Inflammation dans le cerveau des patients atteints de fibromyalgie

Une étude menée par des chercheurs du Massachusetts General Hospital (MGH) – qui ont collaboré avec un groupe du Karolinska Institutet en Suède – a documenté pour la première fois une inflammation généralisée du cerveau de patients atteints d’une maladie mal comprise appelée fibromyalgie. Leur rapport a été publié en ligne dans la revue   Brain, Behavior and Immunity  .

“Nous n’avons pas de bonnes options thérapeutiques pour la fibromyalgie. Identifier une cible thérapeutique potentielle pourrait donc conduire à la mise au point de thérapies plus efficaces et innovantes”, déclare Marco Loggia, PhD, du Centre d’imagerie biomédicale Martinos basé sur MGH, auteur principal du rapport. . “Et trouver des modifications neurochimiques objectives dans le cerveau des patients fibromyalgiques devrait aider à réduire la stigmatisation persistante à laquelle de nombreux patients sont confrontés. On leur dit souvent que leurs symptômes sont imaginaires et que rien ne les dérange vraiment.”

Selon la Center for Disease Control and Prevention, la fibromyalgie touche environ 4 millions d’adultes aux États-Unis, caractérisée par des symptômes tels que douleur généralisée, troubles du sommeil, fatigue, problèmes de pensée et de mémoire. La précédente recherche du groupe Karolinska dirigée par Eva Kosek, MD, Ph.D., co-auteur principal de la présente étude, suggérait un rôle potentiel pour la neuro-inflammation dans cet état, notamment des taux élevés de protéines inflammatoires dans le liquide céphalo-rachidien, mais aucune étude antérieure. La neuroinflammation est directement visualisée chez les patients atteints de fibromyalgie.

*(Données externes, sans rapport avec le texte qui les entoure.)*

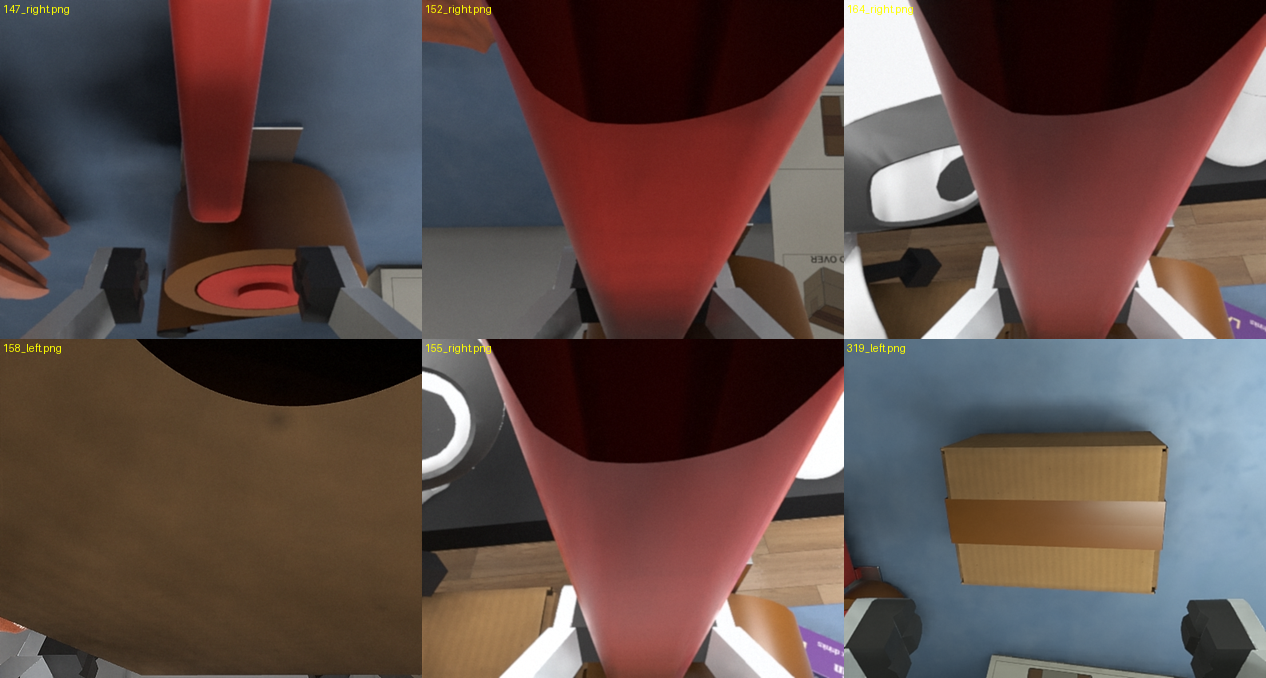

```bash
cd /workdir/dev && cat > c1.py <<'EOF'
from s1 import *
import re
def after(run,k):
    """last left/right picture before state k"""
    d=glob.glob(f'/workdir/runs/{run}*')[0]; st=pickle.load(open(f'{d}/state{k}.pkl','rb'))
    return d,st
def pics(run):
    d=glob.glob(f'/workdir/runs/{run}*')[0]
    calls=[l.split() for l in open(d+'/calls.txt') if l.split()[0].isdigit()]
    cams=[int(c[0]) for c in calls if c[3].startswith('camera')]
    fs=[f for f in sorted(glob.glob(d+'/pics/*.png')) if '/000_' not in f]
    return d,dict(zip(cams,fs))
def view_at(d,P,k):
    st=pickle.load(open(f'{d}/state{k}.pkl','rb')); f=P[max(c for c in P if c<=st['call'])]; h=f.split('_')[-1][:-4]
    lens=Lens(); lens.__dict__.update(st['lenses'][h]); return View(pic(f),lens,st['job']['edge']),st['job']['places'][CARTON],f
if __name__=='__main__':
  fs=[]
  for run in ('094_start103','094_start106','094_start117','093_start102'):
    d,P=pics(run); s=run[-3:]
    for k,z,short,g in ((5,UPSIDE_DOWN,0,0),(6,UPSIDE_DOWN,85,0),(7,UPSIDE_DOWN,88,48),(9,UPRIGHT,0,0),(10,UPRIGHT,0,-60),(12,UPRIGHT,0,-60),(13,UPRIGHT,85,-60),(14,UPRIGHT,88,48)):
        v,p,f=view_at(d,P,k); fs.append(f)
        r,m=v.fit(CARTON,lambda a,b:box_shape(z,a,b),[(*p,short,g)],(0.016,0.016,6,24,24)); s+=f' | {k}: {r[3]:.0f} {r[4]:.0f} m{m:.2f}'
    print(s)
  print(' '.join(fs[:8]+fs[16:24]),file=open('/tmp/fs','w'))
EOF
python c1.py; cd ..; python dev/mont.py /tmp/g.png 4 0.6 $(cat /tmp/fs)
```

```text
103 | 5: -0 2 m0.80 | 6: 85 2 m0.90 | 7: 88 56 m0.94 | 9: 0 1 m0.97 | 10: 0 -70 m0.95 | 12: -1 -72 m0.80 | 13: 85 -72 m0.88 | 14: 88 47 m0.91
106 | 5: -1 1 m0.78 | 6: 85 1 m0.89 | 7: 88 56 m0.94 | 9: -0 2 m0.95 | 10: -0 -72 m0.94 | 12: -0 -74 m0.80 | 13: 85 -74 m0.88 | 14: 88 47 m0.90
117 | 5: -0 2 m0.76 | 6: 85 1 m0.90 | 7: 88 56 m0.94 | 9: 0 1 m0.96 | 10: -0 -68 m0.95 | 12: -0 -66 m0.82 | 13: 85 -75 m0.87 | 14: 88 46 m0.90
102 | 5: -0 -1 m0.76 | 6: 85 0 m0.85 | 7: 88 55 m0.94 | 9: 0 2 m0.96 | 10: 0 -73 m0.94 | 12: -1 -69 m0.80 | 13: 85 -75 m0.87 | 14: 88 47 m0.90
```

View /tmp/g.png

Une étude menée en 2015 par l’équipe Loggia a utilisé le scan combiné MR / PET pour documenter la neuroinflammation – en particulier l’activation des cellules gliales – dans le cerveau de patients souffrant de douleurs chroniques au dos. En supposant qu’une activation gliale similaire puisse également être trouvée chez les patients atteints de fibromyalgie, son équipe a utilisé le même PET radiopharmaceutique, qui se lie à la protéine translocante (TSPO) surexprimée par les cellules gliales activées, dans son étude portant sur 20 patients atteints de fibromyalgie et 14 volontaires de contrôle.

Dans le même temps, l’équipe Kosek de Karolinska a recruté un groupe de 11 patients et un nombre égal de participants témoins pour une étude similaire avec le traceur de liaison PET TSPO. Les produits radiopharmaceutiques se liant à deux types de cellules gliales – microglies et astrocytes -, ils ont également examiné 11 patients, 6 patients sous imagerie TSPO et 5 autres et 11 autres témoins munis d’un traceur PET, de préférence lié aux astrocytes et aux pas la microglie. Dans les deux centres, les participants atteints de fibromyalgie ont rempli des questionnaires pour évaluer leurs symptômes. Lorsque l’équipe de l’HGM a eu connaissance d’enquêtes similaires lancées par le groupe Karolinska, elles ont décidé de fusionner leurs données en une seule étude.

Les résultats des deux centres ont montré que l’activation gliale dans différentes régions du cerveau des patients atteints de fibromyalgie était significativement supérieure à celle des sujets témoins. Comparativement à l’étude sur les maux de dos chroniques menée par l’équipe d’HGM, les augmentations de TSPO étaient plus fréquentes dans tout le cerveau, Loggia indica correspondant au schéma plus complexe des symptômes de la fibromyalgie. Les niveaux de TSPO dans une structure appelée cingulate tour – une zone associée au traitement des émotions dans laquelle une neuroinflammation a été rapportée chez des patients atteints du syndrome de fatigue chronique – correspondaient aux patients signalant des niveaux de fatigue. Les études de l’équipe Karolinska sur le traceur de liaison astrocytaire ont révélé une petite différence entre les patients et les témoins,

“L’activation des cellules gliales que nous avons observée dans nos études libère des médiateurs inflammatoires conçus pour sensibiliser les voies de la douleur et contribuer aux symptômes tels que la fatigue”, a déclaré Loggia, professeur adjoint de radiologie à la Harvard Medical School. “La capacité de s’associer à nos collègues de Karolinska était fantastique, car combiner nos données et obtenir des résultats similaires sur les deux sites renforce la fiabilité de nos résultats.”